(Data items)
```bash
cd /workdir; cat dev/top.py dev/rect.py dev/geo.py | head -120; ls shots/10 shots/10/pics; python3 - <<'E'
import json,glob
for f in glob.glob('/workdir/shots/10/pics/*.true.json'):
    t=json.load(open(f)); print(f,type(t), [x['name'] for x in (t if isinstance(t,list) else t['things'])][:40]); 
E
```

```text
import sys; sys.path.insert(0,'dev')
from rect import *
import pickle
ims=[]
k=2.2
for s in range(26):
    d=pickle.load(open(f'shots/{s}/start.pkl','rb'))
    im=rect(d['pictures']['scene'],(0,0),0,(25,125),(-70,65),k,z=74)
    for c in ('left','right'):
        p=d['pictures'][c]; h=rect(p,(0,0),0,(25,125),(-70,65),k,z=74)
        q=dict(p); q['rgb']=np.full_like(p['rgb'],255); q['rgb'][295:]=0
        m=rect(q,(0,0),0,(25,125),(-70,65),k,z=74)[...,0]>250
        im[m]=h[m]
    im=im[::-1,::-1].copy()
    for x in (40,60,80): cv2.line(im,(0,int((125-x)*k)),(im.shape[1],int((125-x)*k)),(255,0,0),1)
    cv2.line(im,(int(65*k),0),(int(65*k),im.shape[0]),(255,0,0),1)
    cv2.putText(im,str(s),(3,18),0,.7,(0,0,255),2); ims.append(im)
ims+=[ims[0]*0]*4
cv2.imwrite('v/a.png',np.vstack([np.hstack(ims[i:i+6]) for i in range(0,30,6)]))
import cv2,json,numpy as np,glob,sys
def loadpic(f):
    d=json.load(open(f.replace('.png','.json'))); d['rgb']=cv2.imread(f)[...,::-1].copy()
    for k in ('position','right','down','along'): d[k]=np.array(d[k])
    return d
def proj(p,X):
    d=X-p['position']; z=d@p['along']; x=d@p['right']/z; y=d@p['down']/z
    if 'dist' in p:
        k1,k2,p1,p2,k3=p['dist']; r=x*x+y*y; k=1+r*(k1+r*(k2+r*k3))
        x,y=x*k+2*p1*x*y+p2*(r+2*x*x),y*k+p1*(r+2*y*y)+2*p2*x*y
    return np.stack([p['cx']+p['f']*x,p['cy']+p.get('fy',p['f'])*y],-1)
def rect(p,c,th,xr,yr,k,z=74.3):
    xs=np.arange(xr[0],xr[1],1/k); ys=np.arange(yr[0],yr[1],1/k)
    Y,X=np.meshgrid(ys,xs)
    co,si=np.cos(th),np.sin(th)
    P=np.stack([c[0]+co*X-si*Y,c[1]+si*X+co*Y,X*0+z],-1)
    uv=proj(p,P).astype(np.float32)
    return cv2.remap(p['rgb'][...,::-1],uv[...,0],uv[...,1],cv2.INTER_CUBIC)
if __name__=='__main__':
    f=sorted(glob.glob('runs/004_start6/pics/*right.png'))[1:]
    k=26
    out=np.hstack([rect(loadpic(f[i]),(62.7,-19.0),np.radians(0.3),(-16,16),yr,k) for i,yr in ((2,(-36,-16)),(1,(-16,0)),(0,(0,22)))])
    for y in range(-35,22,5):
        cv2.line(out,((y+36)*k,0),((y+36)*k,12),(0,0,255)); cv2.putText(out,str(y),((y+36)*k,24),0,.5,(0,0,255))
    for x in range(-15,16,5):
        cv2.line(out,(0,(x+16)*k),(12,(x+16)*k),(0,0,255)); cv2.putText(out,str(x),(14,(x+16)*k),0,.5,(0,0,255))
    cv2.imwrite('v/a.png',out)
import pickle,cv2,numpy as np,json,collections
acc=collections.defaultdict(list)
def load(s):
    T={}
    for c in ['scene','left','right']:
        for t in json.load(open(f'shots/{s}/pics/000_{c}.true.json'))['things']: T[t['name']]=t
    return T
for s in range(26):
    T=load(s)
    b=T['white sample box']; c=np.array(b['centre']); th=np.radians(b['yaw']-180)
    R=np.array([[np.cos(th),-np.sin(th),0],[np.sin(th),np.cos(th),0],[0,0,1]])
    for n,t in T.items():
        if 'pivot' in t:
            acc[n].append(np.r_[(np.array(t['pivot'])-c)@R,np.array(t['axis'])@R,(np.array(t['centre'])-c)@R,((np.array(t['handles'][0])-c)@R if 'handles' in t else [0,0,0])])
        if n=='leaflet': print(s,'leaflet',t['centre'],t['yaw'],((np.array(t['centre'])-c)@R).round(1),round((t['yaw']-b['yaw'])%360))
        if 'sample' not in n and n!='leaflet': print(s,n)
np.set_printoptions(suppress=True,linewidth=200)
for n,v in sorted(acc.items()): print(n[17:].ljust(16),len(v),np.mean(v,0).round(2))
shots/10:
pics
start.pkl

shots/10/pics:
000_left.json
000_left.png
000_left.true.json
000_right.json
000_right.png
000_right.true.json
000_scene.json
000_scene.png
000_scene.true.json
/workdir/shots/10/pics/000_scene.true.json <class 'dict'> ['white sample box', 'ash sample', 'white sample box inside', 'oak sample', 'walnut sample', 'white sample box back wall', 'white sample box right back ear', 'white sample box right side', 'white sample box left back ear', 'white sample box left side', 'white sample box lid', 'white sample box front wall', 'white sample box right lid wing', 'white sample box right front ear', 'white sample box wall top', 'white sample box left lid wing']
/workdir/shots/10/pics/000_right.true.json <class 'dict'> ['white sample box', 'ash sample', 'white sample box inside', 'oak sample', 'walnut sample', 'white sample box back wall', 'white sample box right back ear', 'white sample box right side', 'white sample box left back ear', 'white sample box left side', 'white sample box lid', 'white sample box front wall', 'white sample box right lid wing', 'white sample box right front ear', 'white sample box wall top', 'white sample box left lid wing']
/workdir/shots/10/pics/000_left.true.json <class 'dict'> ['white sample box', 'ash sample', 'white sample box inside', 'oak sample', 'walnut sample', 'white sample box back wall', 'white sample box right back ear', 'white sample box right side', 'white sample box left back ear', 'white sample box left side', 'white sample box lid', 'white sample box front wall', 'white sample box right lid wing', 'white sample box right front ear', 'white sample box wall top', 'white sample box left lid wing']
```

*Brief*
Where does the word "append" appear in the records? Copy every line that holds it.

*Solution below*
    cv2.putText(im,str(s),(3,18),0,.7,(0,0,255),2); ims.append(im)
            acc[n].append(np.r_[(np.array(t['pivot'])-c)@R,np.array(t['axis'])@R,(np.array(t['centre'])-c)@R,((np.array(t['handles'][0])-c)@R if 'handles' in t else [0,0,0])])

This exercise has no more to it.